J.T. walked out onto the campus quadrangle and made his way to the front. Just as he arrived, a black limousine pulled up.

That must be my ride, J.T. thought, exactly three minutes before the designated pickup time. The car pulled into the circular driveway, the rear door stopping almost directly in front of him.

J.T. watched with curiosity as the driver stepped out, walked around the rear of the car towards him, paused about three feet from him, and assumed an almost militaristic position.

“Are you Mr. Richardson?” the driver asked, J.T. thought, in a way that wasn't quite professionally friendly, as if even he was shocked that J.T. was the one sent for by Mr. Belikoff.

“Yes,” J.T. answered, then watched as the driver grabbed the door handle, opened it, and gestured with his free hand for J.T. to enter the car. Again, the gesture had an odd something not quite professional, J.T. thought. He heard Lucy's admonition from earlier and let it go, probably overthinking things again. All in his head, right? Yet, he couldn't quite keep from thinking how maybe this particular brother had an issue of some kind with J.T.

As they drove out of Orleans and into Chakchiuma Parish, the sun now high, J.T.'s thoughts drifted towards his childhood. He remembered the last time he’d come this far south. He had come down this same highway with his father so many times in those days, on their way to meet up with his cousins to go fishing with them. He must have been fourteen or so. That was about twenty years ago.

Maybe, he speculated, it was time for him to reconnect with his cousins. Twenty years is a long time to stay out of touch like that, especially with first cousins that were like brothers and sisters. They used to have so much fun, he recalled. Too bad all that foolishness between his uncles and his father got in the way. He’s sure that if there had never been a fight among them, he would not have lost touch. To this day, J.T. still had no idea what the fight was all about. In those days, such things were adult matters. Children, even teenaged, almost grown children, J.T. recalled, weren't allowed to listen to grown folk talk. Those were some crazy old ways, all right. Some things, J.T. considered, do change for the better.

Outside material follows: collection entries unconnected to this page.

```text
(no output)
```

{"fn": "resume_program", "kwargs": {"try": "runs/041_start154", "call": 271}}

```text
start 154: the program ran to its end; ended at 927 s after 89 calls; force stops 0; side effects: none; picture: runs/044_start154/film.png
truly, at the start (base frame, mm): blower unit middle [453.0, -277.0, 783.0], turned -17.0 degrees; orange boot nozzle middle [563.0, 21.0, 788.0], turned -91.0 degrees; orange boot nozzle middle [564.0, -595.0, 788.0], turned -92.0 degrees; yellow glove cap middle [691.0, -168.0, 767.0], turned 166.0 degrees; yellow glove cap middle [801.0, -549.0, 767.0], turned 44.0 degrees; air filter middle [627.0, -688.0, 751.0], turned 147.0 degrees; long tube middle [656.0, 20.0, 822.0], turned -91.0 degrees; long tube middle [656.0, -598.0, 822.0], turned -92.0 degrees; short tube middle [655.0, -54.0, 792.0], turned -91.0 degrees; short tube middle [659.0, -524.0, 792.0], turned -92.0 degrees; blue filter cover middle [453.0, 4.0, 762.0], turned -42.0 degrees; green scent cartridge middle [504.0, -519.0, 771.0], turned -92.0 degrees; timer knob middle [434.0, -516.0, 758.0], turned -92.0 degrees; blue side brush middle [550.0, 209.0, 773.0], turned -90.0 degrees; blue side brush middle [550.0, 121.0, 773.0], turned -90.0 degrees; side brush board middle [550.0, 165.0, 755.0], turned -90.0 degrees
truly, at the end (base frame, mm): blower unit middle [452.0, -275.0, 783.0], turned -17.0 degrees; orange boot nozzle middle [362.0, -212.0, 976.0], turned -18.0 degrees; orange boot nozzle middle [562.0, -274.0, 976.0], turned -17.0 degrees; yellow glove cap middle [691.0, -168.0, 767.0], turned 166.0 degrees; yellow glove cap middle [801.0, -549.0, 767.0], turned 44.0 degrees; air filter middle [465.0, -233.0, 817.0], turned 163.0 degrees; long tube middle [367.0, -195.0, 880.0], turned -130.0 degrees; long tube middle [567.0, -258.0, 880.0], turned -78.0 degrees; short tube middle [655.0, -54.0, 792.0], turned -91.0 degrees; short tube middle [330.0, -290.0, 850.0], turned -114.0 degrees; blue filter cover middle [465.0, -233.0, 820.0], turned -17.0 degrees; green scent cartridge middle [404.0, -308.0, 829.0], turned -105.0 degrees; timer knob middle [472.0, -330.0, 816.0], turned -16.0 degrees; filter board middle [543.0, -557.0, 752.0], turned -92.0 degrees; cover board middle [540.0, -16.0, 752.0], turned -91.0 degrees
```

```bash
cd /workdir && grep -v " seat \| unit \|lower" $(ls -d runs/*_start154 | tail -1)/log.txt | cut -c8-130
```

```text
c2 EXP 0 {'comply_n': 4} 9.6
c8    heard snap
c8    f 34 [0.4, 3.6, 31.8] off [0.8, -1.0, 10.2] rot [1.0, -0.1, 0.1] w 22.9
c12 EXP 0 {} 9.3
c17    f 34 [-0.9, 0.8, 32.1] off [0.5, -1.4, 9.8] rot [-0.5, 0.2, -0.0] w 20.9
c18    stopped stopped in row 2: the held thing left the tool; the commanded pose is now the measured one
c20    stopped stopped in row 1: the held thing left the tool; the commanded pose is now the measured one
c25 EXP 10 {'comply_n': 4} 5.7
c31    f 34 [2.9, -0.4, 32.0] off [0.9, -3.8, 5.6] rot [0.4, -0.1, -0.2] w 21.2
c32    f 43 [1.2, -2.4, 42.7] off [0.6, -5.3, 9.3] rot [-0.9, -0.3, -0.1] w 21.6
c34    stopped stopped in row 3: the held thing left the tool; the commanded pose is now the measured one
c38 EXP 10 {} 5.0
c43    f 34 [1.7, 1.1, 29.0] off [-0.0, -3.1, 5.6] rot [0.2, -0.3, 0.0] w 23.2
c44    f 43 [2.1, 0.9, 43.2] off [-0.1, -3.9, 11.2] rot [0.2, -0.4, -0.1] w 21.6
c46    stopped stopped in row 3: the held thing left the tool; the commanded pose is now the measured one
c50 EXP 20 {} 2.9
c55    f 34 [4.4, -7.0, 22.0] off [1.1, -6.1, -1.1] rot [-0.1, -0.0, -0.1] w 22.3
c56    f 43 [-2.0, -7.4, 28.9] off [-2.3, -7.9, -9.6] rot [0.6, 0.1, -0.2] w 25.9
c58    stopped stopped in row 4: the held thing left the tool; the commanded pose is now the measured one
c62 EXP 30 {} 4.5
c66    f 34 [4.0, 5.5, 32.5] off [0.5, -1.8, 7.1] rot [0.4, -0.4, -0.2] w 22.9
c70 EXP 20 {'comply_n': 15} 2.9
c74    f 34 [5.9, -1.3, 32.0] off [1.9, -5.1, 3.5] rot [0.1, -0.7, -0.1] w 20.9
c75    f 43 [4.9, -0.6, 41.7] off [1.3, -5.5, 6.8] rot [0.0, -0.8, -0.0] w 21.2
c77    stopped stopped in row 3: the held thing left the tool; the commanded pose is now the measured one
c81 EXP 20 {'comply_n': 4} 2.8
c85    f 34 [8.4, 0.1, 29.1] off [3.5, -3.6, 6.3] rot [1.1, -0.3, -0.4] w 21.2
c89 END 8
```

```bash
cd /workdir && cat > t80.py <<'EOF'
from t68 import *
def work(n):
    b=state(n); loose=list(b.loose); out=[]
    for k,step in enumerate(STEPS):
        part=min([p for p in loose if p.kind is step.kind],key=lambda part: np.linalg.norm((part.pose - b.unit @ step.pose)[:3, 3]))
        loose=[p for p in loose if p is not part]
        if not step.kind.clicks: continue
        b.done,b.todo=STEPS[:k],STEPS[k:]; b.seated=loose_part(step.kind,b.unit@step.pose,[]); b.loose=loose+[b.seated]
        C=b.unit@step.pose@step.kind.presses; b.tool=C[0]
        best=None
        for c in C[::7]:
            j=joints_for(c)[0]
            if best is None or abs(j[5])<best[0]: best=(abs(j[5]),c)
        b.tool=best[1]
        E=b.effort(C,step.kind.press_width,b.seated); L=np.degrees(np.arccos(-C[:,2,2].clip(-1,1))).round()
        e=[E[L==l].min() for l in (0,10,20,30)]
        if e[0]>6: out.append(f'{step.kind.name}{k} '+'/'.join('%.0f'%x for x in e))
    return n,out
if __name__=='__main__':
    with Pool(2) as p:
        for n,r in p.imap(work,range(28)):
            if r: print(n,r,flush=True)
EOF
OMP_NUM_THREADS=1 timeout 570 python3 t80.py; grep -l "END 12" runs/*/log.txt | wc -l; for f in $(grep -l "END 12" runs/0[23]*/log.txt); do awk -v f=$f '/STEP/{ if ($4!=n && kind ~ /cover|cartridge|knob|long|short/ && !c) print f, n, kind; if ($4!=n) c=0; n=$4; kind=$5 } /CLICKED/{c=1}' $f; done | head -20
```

He wondered if they still lived in the same neighborhoods or if they were somewhere else in New Domangue. Now that he was in the area, J.T.'s nostalgia overflowed, memories emerging as if they had been held back without his knowledge. Then again, he thought, those same memories were connected to his father's subsequent misery, the sadness he carried until his death. Maybe that had something to do with the long emptiness in his own remembering, he thought.

Maybe, just maybe, J.T. thought, this was a sign. The fact that he, and not anyone else, not even the president, was being sent down to meet with Mr. Belikoff, maybe that had something to do with him. Did it signify something in his personal life? Why not? J.T. didn't believe in coincidences, after all. Maybe this meeting with Mr. Belikoff wasn’t J.T.'s real purpose for returning to Chakchiuma Parish, he thought. Maybe it was just a mechanism for getting him back here so he could experience something else taking shape he had yet to decipher.

J.T. lost himself in his speculations, following different avenues of thought randomly, vaguely, while the scenery outside changed. Suburban subdivisions, some new, which J.T. couldn't place in his memory, gave way to chemical plants, which gave way to open land and grazing cows, which in turn gave way to forested areas, thick with underbrush and filled with cypress and live oak. The car turned into one of these pockets of foliage, which caught J.T.'s attention. It seemed to him at first they were entering into an impenetrable wall of brush, but it had a single-lane opening, just wide enough for one vehicle to fit, the ground mostly gravel and dirt with grass in the space between the tire tracks.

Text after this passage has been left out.